Twiestmeyer, Hood, and T & A first appeal the district court's grant of Loftness's motion for summary judgment on the counterclaim for breach of the NDA. They argue that Loftness breached the non-compete clause of the NDA by entering into the Brandt deal and by sharing information with Brandt without continuing to make the two-percent override payments. We review de novo a district court's grant of summary judgment, M & I Marshall & Ilsley Bank v. Sunrise Farms Dev., LLC, 737 F.3d 1198, 1199 (8th Cir.2013), affirming if “there is no genuine dispute as to any material fact and the movant is entitled to judgment as a matter of law.” Fed.R.Civ.P. 56(a). “The non-moving party receives the benefit of all reasonable inferences supported by the evidence, but has ‘the obligation to come forward with specific facts showing that there is a genuine issue for trial.’ Atkinson v. City of Mountain View, 709 F.3d 1201, 1207 (8th Cir.2013) (quoting Dahl v. Rice Cnty., 621 F.3d 740, 743 (8th Cir.2010)).

In granting summary judgment to Loftness, the district court applied a three-part test for the tort of misappropriation of trade secrets and confidential information. The district court derived this test from Cherne Industrial, Inc. v. Grounds & Associates, Inc., 278 N.W.2d 81, 89–90 (Minn.1979), which states the common law standard for the tort of misappropriation of trade secrets and confidential information, and from Strategic Directions Group, Inc. v. Bristol–Myers Squibb Co., 293 F.3d 1062, 1064 (8th Cir.2002), which recites the test for claims brought under the Minnesota Uniform Trade Secrets Act (“MUTSA”).1 The district court determined that Twiestmeyer, Hood, and T & A's claim failed the third part of this test because they made no effort to keep their ideas and information confidential.

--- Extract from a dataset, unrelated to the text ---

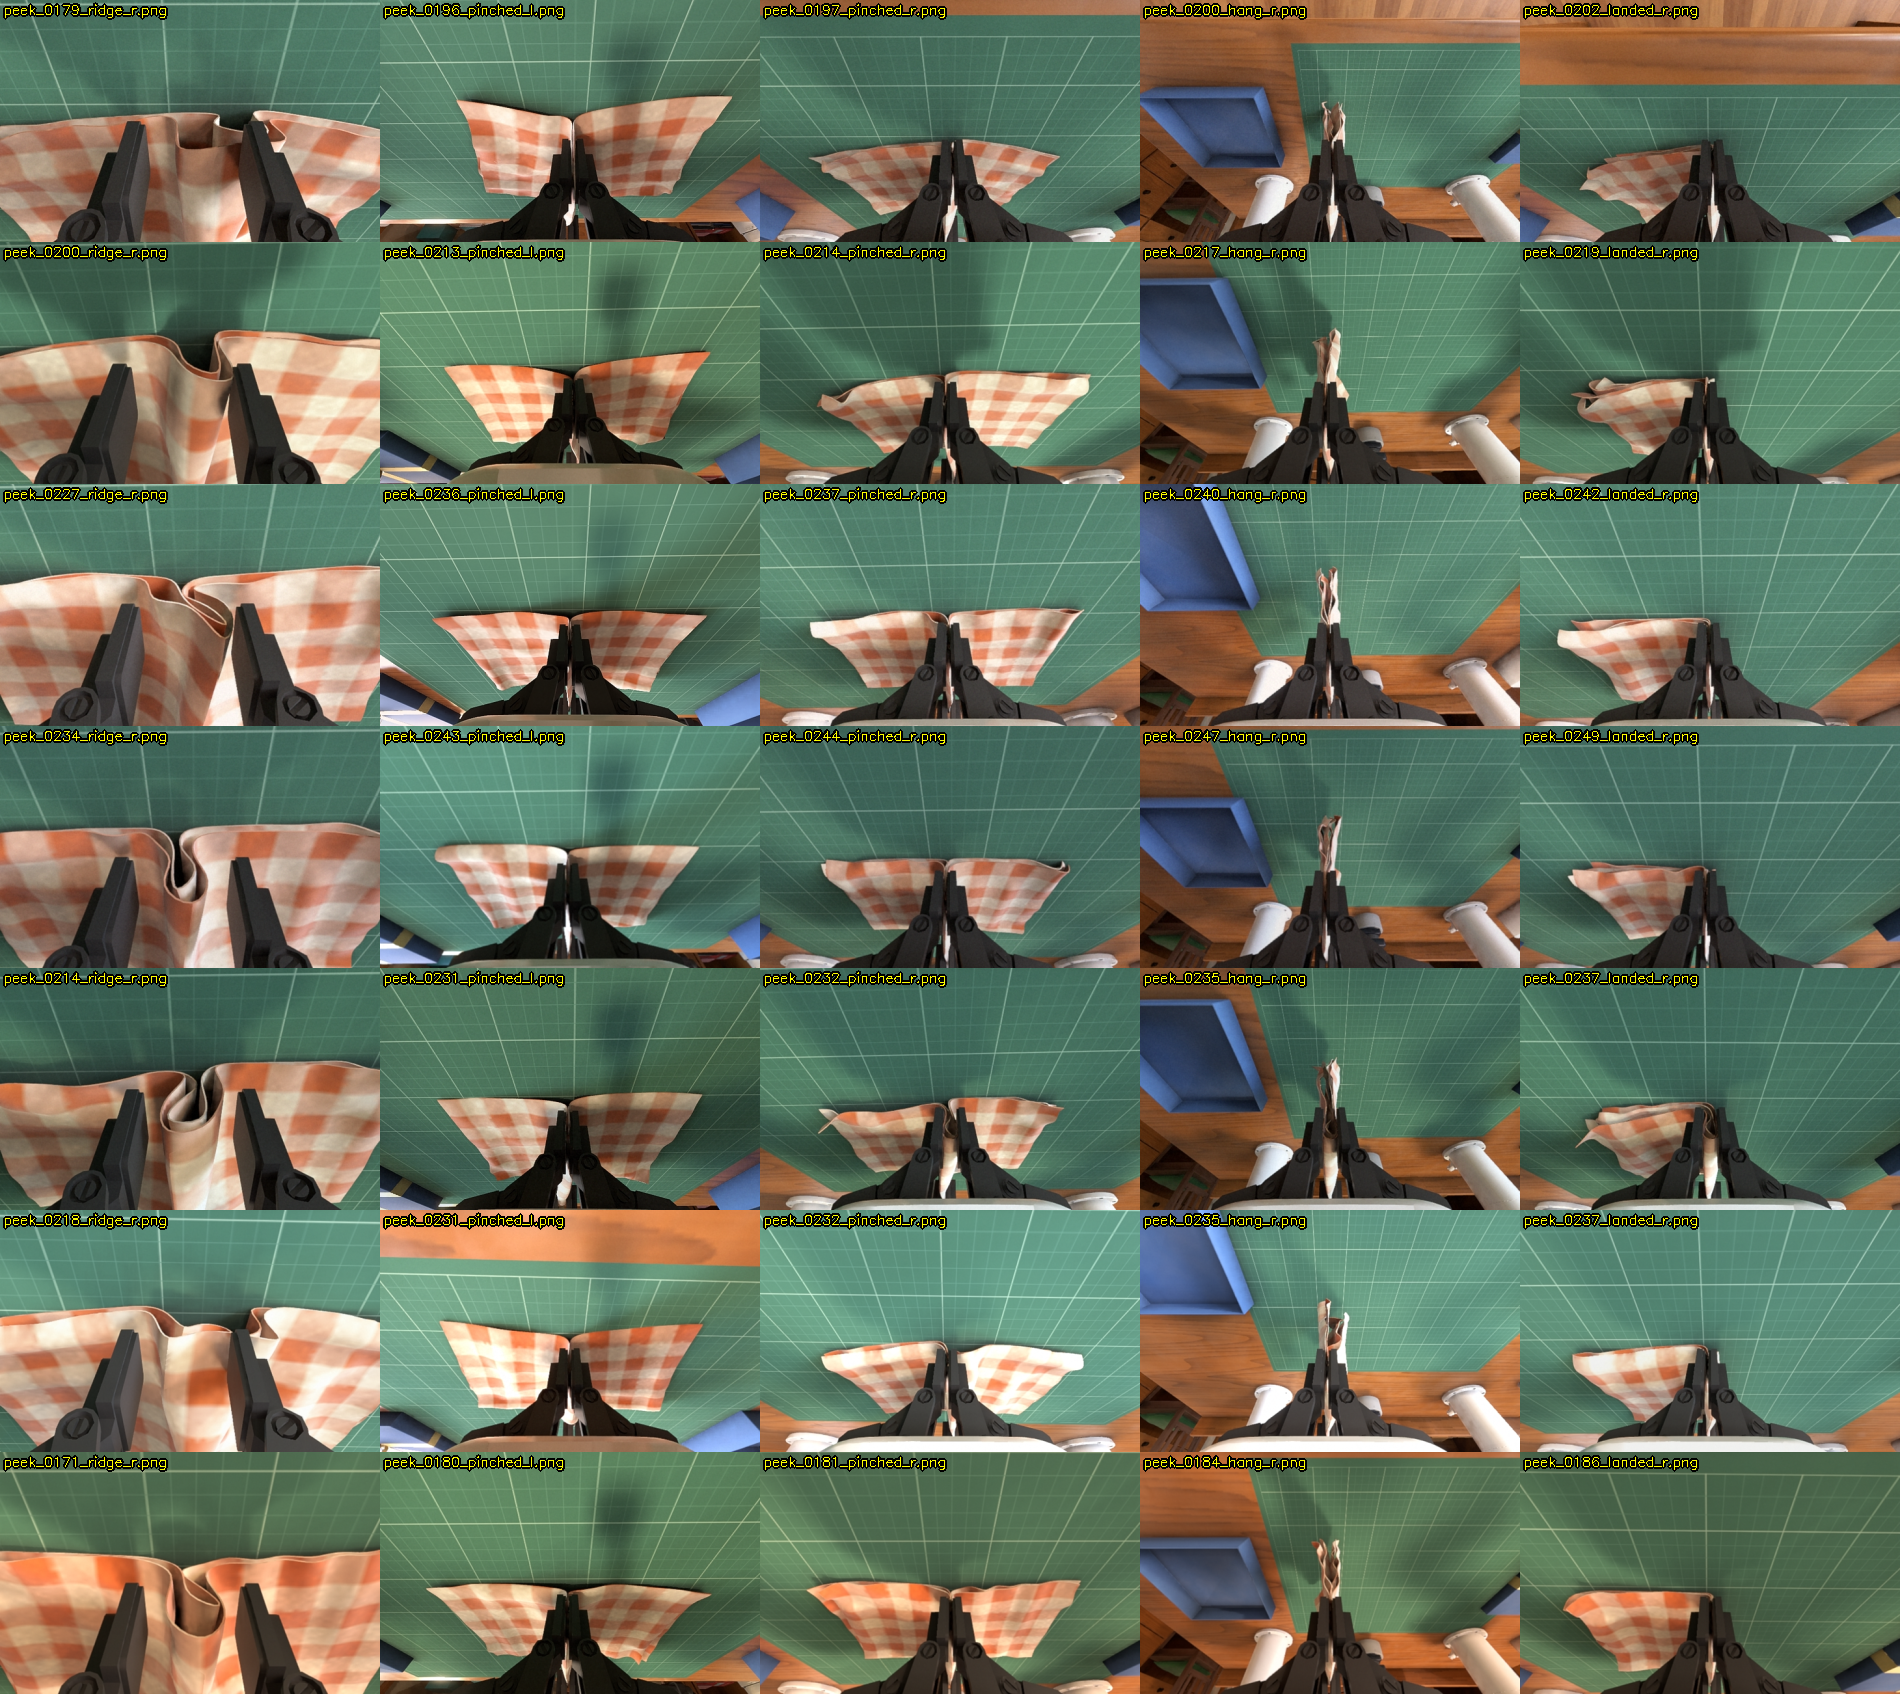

Twiestmeyer, Hood, and T & A's claim, however, is premised upon Loftness's alleged breach of the non-compete provision of the NDA, not the tort of misappropriation of trade secrets and confidential information. Minnesota law distinguishes between a claim based upon the tort of misappropriation of trade secrets and confidential information and one based upon the breach of a non-compete provision in a contract. In Cherne, for example, the plaintiff brought a claim for misappropriation of trade secrets and confidential information and a claim for breach of a covenant not to compete. 278 N.W.2d at 88–91. The Cherne court analyzed the two claims separately and decided the latter claim based upon the language of the relevant contract. Id. Furthermore, in Electro–Craft...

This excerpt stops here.